Él estuvo a punto de decir algo ingenioso, pero se contuvo. Con la madurez viene la contención.

– Myron…

– ¿Sí?

– Quiero que me beses. Quiero que me abraces. Quiero que me lleves arriba y me hagas el amor. Quiero que lo hagas sin expectativas porque yo no tengo ninguna. Podría dejarte mañana o podrías dejarme tú. No importa. Pero no soy frágil. No voy a describirte el infierno que han sido estos últimos cinco años, pero soy más fuerte de lo que podrías imaginarte. Si la relación sigue después de esta noche, serás tú el que tendrá que ser fuerte, no yo. Es un ofrecimiento sin obligaciones. Sé que quieres ser bueno y noble. Pero no es lo que quiero. Lo único que quiero esta noche eres tú.

Ali se inclinó hacia él y le besó en los labios. Primero suavemente y después con más pasión. Myron sintió una ola dentro de él.

Ella volvió a besarle. Y se sintió perdido.
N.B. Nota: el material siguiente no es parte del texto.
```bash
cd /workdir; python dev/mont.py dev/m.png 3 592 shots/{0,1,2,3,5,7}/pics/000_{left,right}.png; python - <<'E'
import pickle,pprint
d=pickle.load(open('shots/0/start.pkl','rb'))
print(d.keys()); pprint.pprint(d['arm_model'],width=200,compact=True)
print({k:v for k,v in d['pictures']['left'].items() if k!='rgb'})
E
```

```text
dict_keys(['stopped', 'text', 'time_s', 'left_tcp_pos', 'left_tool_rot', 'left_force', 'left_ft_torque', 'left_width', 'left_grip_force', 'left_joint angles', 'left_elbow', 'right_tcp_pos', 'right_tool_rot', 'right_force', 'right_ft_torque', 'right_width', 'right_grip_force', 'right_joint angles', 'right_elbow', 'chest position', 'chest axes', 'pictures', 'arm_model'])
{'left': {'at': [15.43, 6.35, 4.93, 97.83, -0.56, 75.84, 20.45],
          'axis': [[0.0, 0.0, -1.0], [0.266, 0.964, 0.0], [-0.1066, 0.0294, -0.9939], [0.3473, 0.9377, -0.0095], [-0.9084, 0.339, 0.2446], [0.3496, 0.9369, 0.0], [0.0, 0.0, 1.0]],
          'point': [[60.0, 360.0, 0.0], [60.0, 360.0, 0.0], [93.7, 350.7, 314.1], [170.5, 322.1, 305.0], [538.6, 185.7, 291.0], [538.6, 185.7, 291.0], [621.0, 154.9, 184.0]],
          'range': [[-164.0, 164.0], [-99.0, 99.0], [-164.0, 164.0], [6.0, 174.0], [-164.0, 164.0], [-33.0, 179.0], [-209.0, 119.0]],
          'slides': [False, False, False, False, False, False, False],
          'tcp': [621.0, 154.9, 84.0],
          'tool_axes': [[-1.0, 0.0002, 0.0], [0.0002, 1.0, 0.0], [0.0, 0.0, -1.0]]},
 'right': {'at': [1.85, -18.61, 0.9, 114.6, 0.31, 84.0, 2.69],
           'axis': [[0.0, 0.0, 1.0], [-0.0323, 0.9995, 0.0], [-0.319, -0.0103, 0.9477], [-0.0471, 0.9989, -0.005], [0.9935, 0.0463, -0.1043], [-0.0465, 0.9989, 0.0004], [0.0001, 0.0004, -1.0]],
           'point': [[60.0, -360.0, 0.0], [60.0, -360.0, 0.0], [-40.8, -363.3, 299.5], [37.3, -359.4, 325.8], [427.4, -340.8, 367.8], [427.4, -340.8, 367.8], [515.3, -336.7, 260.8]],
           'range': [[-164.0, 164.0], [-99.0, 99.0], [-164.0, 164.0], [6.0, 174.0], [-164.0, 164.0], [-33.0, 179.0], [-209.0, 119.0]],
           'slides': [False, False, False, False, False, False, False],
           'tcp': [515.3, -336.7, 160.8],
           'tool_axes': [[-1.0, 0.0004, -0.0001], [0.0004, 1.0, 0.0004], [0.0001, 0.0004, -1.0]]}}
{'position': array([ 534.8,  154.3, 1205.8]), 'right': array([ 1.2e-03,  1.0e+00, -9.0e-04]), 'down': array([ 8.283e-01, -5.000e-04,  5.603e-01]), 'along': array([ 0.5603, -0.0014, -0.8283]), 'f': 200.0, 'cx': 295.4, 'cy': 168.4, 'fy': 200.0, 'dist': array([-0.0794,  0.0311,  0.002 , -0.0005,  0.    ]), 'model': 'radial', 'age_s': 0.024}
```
Una hora después -o tal vez sólo fueran veinte minutos- Myron se dejó caer de espaldas.

– ¿Y bien? -dijo Ali.

– Uau.

– Dime más.

– Espera a que recupere el aliento.

Ali se rió, y se acurrucó más contra él.

– Las extremidades -dijo-. No me siento las extremidades.

– ¿Nada de nada?

– Una cosita tal vez.

– No tan cosita. Y tú tampoco has estado mal.

– Como dijo una vez Woody Allen, practico mucho cuando estoy solo.

Ella apoyó la cabeza en su pecho. El corazón acelerado de Myron empezó a calmarse. Miró al techo.

– Myron.

– Sí.

– Él nunca saldrá de mi vida. Y tampoco dejará a Erin y a Jack.

– Lo sé.

– La mayoría de hombres no podrían soportarlo.

– Yo tampoco sé si podría.

Ella le miró y sonrió.

– ¿Qué?

– Eres sincero -dijo-. Me gusta.

– ¿No más morritos?

– Oh, eso lo he liquidado hace veinte minutos.

Él apretó los labios, frunció el ceño y pestañeó.

– Espera, creo que ha vuelto.

Ella volvió a apoyar la cabeza en su pecho.

– Myron…

– ¿Sí?

– Nunca saldrá de mi vida -dijo ella-. Pero ahora no está aquí. Ahora estamos sólo tú y yo.

6

En el tercer piso del St. Barnabas Medical Center, condado de Essex, la investigadora Loren Muse llamó a la puerta donde decía dra. Edna skylar, genetista.